I want to make a few points in support of my Front-Bench colleague, my hon. Friend the Member for Wakefield. As he rightly said, clause 3 would enable the Government to authorise a vehicle as an automated vehicle if it met the self-driving test and if other authorisation requirements were met. That is both a safety and an insurance issue, so it is fundamental to what the Bill is intended to achieve.
I will write to the shadow Minister.
On amendment 17, the hon. Member for Wakefield mentioned the requirement for sellers of self-driving vehicles to demonstrate features to prospective buyers. The legislation includes requirements to communicate with end users. There is a requirement on ASDEs—I do not think that we have mentioned authorised self-driving entities yet. ASDEs are authorised to sell the technology for self-driving cars, and they will be required to communicate with end users.
There are multiple troubles with requiring someone selling a vehicle to demonstrate to the person buying it. One issue is that the person buying a vehicle will often not be the person using it, and what matters is the demonstration to the user. Imagine someone buying a vehicle on behalf of a car club, for example, or a private sale: someone selling their car might not be qualified to give demonstrations of the technology to someone else. It is far more appropriate for the ASDE, whose technology it is, to do that. As I said, the Bill already requires ASDEs to communicate with end users about how the technology works. That covers this issue. Amendment 17 would have too many unintended consequences.
I am grateful to the Minister for giving way; he is being generous. If the ASDE in North America, say, is doing the sale and the updates remotely, will the legislation still be binding and apply to it and its liabilities? I am thinking of the insurance risk.
It absolutely would. To be authorised, the ASDE is required to be competent and financially sound. Clearly, the legislation needs to be binding on the ASDE wherever it is, or we could not regulate or authorise it.

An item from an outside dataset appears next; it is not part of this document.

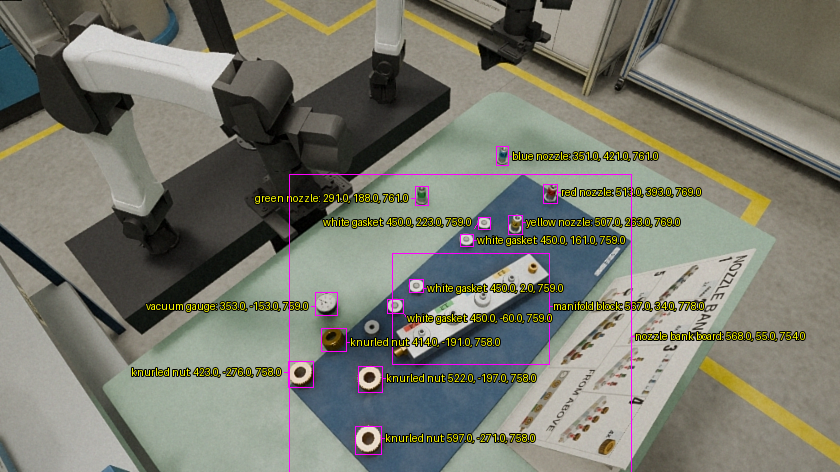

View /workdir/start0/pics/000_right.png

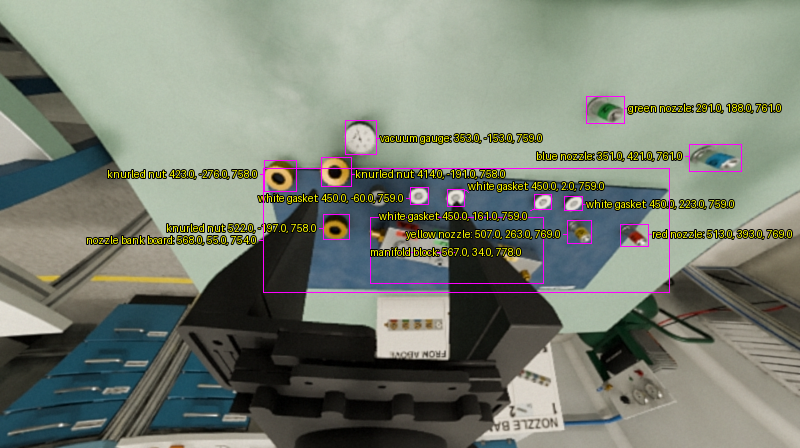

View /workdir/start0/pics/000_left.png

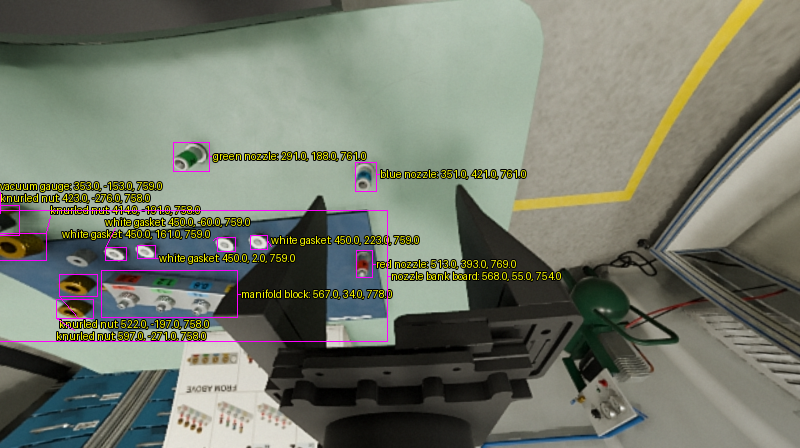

New clause 4 is about transition demands, as we call them, although I do not think the hon. Member for Wakefield used that term in the new clause. It is important to get the right timing for transition demands. The Bill already requires a robust approach to ensuring that the user in charge—the transition demand relates to the user-in-charge feature; it goes back to them taking control from the self-driving feature—can respond safely to a transition demand and that they are aware of their responsibilities. As the hon. Member mentioned, we are already doing research on this fast-moving area, but ultimately what transition demand is appropriate depends on the use case: it might be different for someone driving on the motorway compared with someone doing some urban driving or operating a taxi or delivery vehicle.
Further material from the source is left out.